The sleeve is directly connected to the camshaft by means of the
base which extends radially inward from one axial end of the
sleeve. The connection can be implemented by means of a screw or
positively locking elements.
[0020] As an alternative to the embodiment in pot form there is
provision that a second ring gear is arranged in the axial
direction next to the first ring gear and coaxially with respect
thereto, the sleeve is arranged at least partially within the
second ring gear and enters into a torque-transmitting connection
with the second ring gear at two points lying opposite one
another.
[0021] There is provision here for the sleeve to be at least
partially provided with a toothing in the axial direction and for
at least one ring gear to be provided with a toothing. The
toothings engage one in the other in the regions of the two points
of intersection of the circumference of the ellipse with the main
axis of the ellipse, as a result of which a torque-transmitting
connection is produced. The second spur gear-ring gear pairing can
be embodied as a friction wheel pairing or also as a gear wheel
pairing.
[0022] There are advantages for simple and low-wear feeding of
current if the electric adjustment motor is preferably embodied as
a brushless DC motor (BLDC motor) which is operated in bipolar
fashion with rare earth permanent magnets and a stator fixed to the
cylinder head. However it is also conceivable to use a DC motor
with brushes or an asynchronous motor and an electrical motor with
a circumferential stator.
[0023] Since the wave generator is floating-mounted in the toothing
of the harmonic drive it is necessary for the motor shaft of the
BLDC motor and the adjustment shaft to have a connection by means
of a rotationally fixed but radially movable or resilient coupling,
which is embodied, for example, as a polymer coupling.
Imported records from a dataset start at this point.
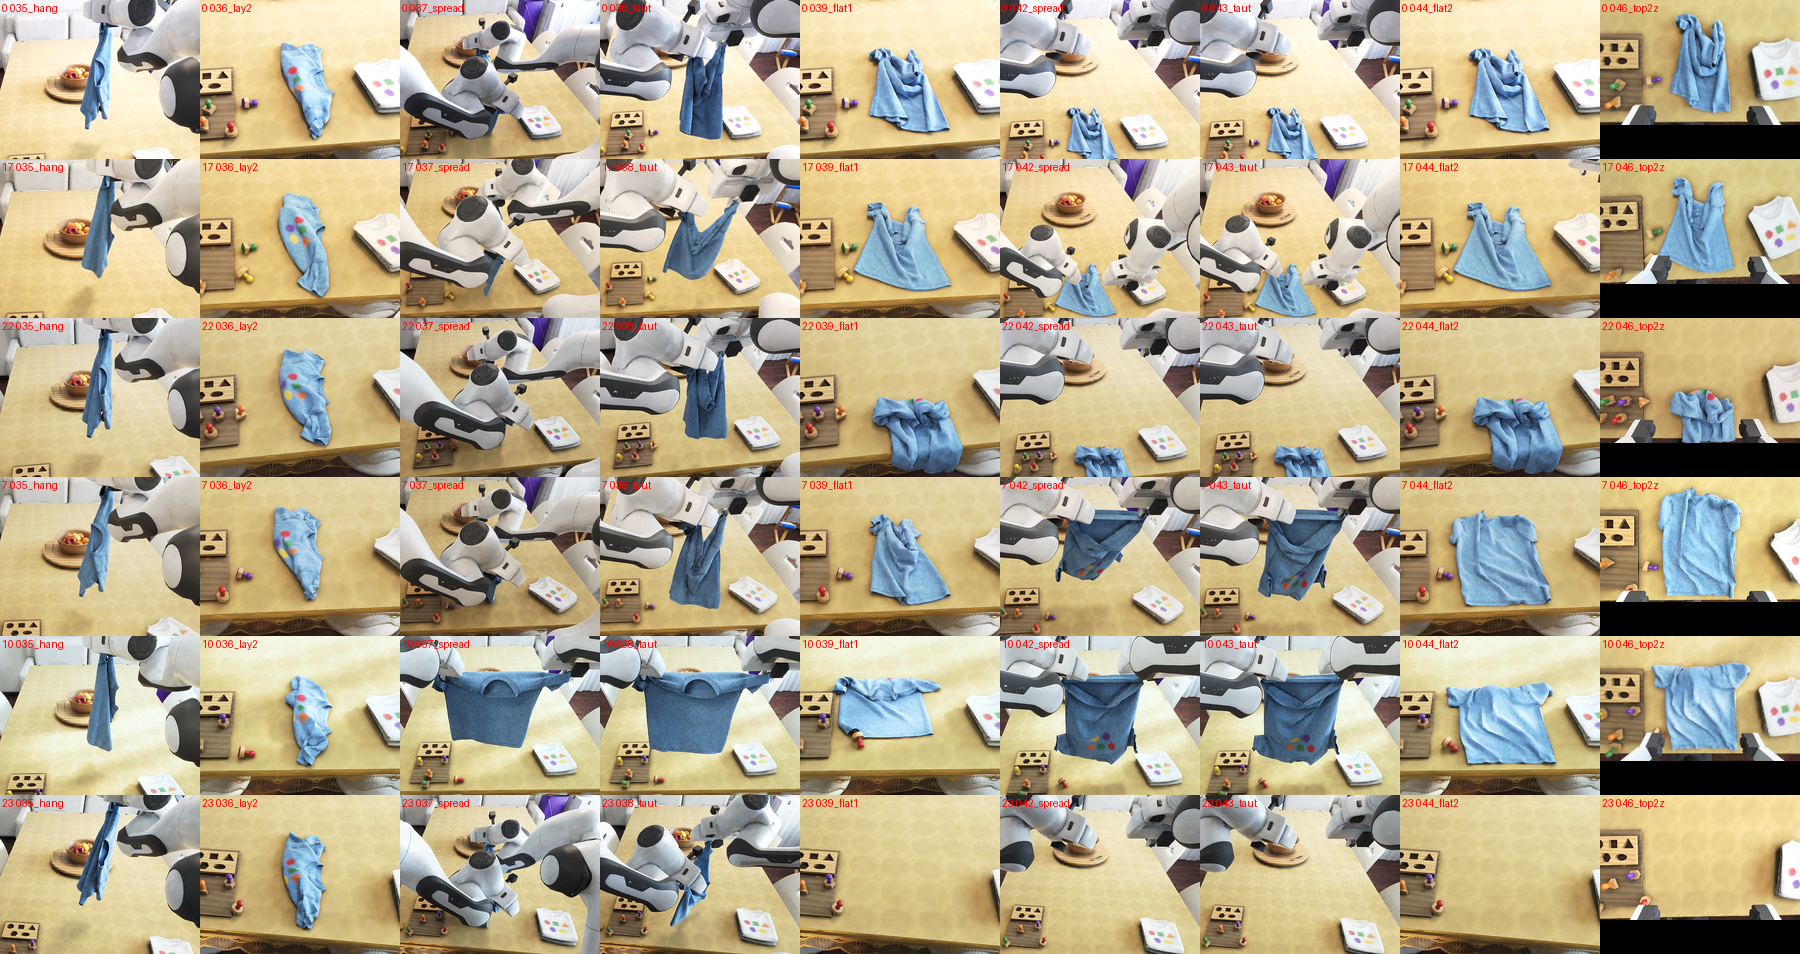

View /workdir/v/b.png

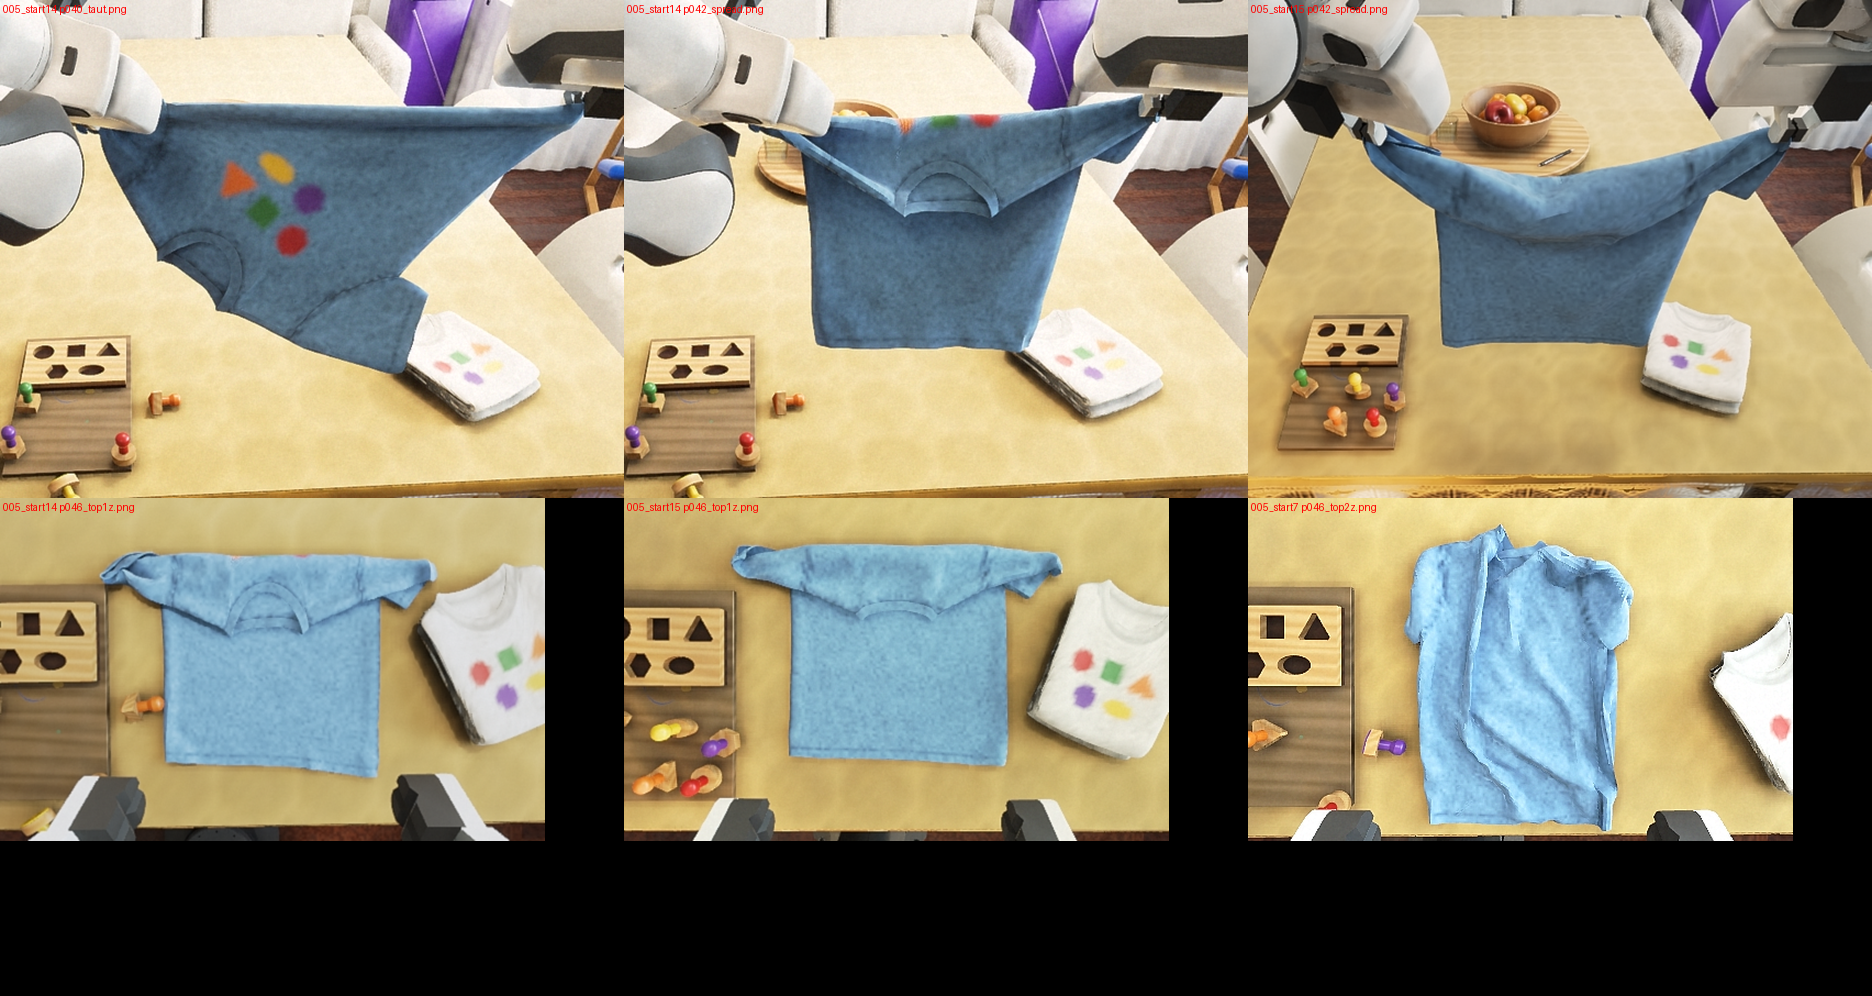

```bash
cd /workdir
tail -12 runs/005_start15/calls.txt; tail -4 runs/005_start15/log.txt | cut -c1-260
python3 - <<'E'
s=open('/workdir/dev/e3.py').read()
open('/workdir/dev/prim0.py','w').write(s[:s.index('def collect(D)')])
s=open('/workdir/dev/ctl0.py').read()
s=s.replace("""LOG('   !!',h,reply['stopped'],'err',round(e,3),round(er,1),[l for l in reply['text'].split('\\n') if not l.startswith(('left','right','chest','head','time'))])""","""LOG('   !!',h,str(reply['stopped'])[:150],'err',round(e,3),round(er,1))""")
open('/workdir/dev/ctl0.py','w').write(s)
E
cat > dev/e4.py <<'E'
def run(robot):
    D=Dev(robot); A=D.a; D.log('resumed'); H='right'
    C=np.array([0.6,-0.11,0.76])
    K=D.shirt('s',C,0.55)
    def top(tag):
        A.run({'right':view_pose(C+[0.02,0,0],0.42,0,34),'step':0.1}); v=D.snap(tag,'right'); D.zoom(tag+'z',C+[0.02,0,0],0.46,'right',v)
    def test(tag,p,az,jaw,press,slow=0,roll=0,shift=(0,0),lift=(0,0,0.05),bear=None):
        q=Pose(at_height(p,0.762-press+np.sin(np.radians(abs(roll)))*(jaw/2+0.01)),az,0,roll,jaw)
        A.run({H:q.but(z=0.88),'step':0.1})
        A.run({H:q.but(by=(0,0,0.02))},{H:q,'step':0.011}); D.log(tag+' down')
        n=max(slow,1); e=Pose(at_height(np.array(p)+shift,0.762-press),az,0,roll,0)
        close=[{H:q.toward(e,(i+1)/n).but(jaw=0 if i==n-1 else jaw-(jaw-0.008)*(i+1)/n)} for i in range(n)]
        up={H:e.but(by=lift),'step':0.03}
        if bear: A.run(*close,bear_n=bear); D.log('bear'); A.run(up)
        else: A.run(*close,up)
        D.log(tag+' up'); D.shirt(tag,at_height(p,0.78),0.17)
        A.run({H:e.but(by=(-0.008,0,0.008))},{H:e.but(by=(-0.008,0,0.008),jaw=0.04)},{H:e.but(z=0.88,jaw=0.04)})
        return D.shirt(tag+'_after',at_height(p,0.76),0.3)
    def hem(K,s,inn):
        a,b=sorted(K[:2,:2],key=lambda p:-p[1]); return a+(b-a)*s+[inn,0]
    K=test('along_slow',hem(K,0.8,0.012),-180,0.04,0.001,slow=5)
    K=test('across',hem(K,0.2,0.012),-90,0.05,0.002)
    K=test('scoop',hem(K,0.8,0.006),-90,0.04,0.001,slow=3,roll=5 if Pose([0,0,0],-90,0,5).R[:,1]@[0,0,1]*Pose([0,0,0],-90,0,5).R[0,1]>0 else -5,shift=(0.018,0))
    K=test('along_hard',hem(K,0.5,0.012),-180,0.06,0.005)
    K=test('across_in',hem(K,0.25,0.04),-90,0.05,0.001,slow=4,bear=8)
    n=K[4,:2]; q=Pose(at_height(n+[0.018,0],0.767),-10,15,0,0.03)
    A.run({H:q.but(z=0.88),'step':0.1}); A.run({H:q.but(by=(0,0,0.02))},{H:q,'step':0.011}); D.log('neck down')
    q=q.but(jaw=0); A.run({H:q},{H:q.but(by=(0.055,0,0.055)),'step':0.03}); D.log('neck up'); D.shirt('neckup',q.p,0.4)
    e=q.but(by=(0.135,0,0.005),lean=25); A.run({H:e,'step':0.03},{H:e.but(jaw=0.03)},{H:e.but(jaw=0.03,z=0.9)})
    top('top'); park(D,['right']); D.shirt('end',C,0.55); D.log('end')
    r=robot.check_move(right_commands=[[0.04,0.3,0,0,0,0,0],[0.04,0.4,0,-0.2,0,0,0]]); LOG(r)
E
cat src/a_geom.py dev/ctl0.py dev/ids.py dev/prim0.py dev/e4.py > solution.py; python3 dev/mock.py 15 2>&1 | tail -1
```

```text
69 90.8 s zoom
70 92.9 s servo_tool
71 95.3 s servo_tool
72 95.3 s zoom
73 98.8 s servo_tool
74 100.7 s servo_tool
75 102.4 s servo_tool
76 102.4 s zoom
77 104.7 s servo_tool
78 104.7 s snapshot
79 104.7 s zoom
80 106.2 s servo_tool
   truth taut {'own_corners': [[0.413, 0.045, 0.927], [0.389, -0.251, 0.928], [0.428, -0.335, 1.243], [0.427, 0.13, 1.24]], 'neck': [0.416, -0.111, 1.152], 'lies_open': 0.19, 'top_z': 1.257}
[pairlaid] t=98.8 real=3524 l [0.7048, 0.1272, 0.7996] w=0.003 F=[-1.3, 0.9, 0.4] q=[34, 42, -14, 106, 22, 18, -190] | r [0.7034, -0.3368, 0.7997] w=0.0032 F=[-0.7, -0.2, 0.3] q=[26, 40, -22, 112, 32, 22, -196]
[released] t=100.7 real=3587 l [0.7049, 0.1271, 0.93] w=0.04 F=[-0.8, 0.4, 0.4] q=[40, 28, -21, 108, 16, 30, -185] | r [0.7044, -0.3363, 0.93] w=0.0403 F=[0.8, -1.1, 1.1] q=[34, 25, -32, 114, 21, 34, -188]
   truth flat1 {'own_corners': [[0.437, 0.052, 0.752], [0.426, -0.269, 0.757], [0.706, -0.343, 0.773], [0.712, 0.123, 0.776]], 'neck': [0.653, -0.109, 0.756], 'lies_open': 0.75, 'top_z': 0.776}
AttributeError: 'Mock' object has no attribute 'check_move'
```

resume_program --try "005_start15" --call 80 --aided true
[0024] One advantageous development of the invention consists in
the toothings of the harmonic drive having a profile shift. This is
necessary since the toothing of the sleeve and the toothings of the
first and second ring gears must intermesh with one another and
they both have a different number of teeth but the same internal
diameter matching the sleeve.
[0025] One advantageous variant of the harmonic drive according to
the invention is characterized in that the transmission stage is
embodied as a friction wheel gearing which has smooth faces instead
of the toothings of the ring gear and of the associated part of the
sleeve. In this way, the fabrication of the toothing of the 1:1
coupling stage is simplified and the running noise as well as the
wear are reduced.
[0026] There are advantages if a stop ring is attached to the drive
wheel and has a lug which engages in a corresponding,
annular-segment-shaped cut-out, which limits the adjustment angle,
of the output component. This applies in particular to the friction
gearing version in which an assignment of the friction wheels with
precise angles is not ensured.
[0027] It is also advantageous if a securing ring whose external
diameter corresponds at least to the tooth head diameter of the
first ring gear is pressed into the latter in such a way that it
bears axially against its toothing. The securing ring serves for
axially securing the adjustment shaft, wave generator and
sleeve.
[0028] The dynamics of the camshaft adjustment are increased by
virtue of the fact that at least the adjustment shaft has cut-outs
for the purpose of reducing the weight and/or is composed of
lightweight metal, plastic or a composite material. In addition
there is provision for at least one of the toothing components, but
possibly also all the toothing components, to be composed of
lightweight metal, plastic or a composite material in order to
reduce the weight.
[0029] Fabrication advantages for the harmonic drive are obtained
if the components thereof are fabricated in an unhardened and
non-material-removing fashion and at least the toothing is
subsequently hardened or nitrated. In this way, the sleeve can be
fabricated by drawing. It is also conceivable for the ring gears to
be manufactured by stamped packetization.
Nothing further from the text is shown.